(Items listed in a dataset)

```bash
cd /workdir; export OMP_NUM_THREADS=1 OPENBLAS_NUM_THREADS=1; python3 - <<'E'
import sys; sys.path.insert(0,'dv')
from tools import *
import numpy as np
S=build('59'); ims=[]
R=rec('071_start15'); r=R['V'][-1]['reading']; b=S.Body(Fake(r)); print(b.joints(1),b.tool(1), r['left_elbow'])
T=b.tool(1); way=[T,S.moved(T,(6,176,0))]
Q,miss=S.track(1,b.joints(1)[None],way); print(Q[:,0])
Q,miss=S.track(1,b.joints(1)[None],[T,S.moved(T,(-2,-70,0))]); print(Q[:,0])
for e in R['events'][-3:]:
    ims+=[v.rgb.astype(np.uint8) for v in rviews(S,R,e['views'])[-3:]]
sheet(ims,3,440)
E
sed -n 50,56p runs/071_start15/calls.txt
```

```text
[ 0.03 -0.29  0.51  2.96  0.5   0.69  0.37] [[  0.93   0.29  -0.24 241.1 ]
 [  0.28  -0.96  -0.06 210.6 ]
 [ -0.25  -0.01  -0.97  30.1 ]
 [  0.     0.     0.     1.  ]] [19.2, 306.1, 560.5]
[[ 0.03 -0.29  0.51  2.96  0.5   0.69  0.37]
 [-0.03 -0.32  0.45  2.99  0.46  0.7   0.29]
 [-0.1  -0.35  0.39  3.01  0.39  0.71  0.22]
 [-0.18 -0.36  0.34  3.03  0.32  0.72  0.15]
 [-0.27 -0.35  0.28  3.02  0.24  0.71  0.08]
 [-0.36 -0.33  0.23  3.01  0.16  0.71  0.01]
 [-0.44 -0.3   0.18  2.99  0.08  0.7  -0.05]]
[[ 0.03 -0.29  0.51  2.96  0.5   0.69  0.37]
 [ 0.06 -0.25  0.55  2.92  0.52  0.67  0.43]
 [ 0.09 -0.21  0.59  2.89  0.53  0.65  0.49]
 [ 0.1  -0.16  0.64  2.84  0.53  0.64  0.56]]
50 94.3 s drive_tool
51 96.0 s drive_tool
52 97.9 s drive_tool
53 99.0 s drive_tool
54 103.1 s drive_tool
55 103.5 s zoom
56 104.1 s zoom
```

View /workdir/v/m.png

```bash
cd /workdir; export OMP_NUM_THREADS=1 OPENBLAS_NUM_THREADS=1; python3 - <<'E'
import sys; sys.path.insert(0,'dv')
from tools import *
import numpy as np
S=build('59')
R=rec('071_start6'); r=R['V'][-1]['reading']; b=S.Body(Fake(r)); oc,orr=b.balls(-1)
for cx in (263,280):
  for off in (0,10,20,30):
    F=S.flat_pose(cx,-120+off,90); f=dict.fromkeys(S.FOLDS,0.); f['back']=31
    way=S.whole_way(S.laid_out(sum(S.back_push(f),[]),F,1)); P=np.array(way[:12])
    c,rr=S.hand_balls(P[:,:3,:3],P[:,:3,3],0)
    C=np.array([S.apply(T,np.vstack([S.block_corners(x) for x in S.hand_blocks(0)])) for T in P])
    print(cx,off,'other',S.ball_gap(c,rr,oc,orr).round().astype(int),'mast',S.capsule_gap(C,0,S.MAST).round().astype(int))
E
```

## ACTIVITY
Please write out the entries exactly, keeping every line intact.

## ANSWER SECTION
```bash
cd /workdir; export OMP_NUM_THREADS=1 OPENBLAS_NUM_THREADS=1; python3 - <<'E'
import sys; sys.path.insert(0,'dv')
from tools import *
import numpy as np
S=build('59'); ims=[]
R=rec('071_start15'); r=R['V'][-1]['reading']; b=S.Body(Fake(r)); print(b.joints(1),b.tool(1), r['left_elbow'])
T=b.tool(1); way=[T,S.moved(T,(6,176,0))]
Q,miss=S.track(1,b.joints(1)[None],way); print(Q[:,0])
Q,miss=S.track(1,b.joints(1)[None],[T,S.moved(T,(-2,-70,0))]); print(Q[:,0])
for e in R['events'][-3:]:
    ims+=[v.rgb.astype(np.uint8) for v in rviews(S,R,e['views'])[-3:]]
sheet(ims,3,440)
E
sed -n 50,56p runs/071_start15/calls.txt
```

```text
[ 0.03 -0.29  0.51  2.96  0.5   0.69  0.37] [[  0.93   0.29  -0.24 241.1 ]
 [  0.28  -0.96  -0.06 210.6 ]
 [ -0.25  -0.01  -0.97  30.1 ]
 [  0.     0.     0.     1.  ]] [19.2, 306.1, 560.5]
[[ 0.03 -0.29  0.51  2.96  0.5   0.69  0.37]
 [-0.03 -0.32  0.45  2.99  0.46  0.7   0.29]
 [-0.1  -0.35  0.39  3.01  0.39  0.71  0.22]
 [-0.18 -0.36  0.34  3.03  0.32  0.72  0.15]
 [-0.27 -0.35  0.28  3.02  0.24  0.71  0.08]
 [-0.36 -0.33  0.23  3.01  0.16  0.71  0.01]
 [-0.44 -0.3   0.18  2.99  0.08  0.7  -0.05]]
[[ 0.03 -0.29  0.51  2.96  0.5   0.69  0.37]
 [ 0.06 -0.25  0.55  2.92  0.52  0.67  0.43]
 [ 0.09 -0.21  0.59  2.89  0.53  0.65  0.49]
 [ 0.1  -0.16  0.64  2.84  0.53  0.64  0.56]]
50 94.3 s drive_tool
51 96.0 s drive_tool
52 97.9 s drive_tool
53 99.0 s drive_tool
54 103.1 s drive_tool
55 103.5 s zoom
56 104.1 s zoom
```

View /workdir/v/m.png

```bash
cd /workdir; export OMP_NUM_THREADS=1 OPENBLAS_NUM_THREADS=1; python3 - <<'E'
import sys; sys.path.insert(0,'dv')
from tools import *
import numpy as np
S=build('59')
R=rec('071_start6'); r=R['V'][-1]['reading']; b=S.Body(Fake(r)); oc,orr=b.balls(-1)
for cx in (263,280):
  for off in (0,10,20,30):
    F=S.flat_pose(cx,-120+off,90); f=dict.fromkeys(S.FOLDS,0.); f['back']=31
    way=S.whole_way(S.laid_out(sum(S.back_push(f),[]),F,1)); P=np.array(way[:12])
    c,rr=S.hand_balls(P[:,:3,:3],P[:,:3,3],0)
    C=np.array([S.apply(T,np.vstack([S.block_corners(x) for x in S.hand_blocks(0)])) for T in P])
    print(cx,off,'other',S.ball_gap(c,rr,oc,orr).round().astype(int),'mast',S.capsule_gap(C,0,S.MAST).round().astype(int))
E
```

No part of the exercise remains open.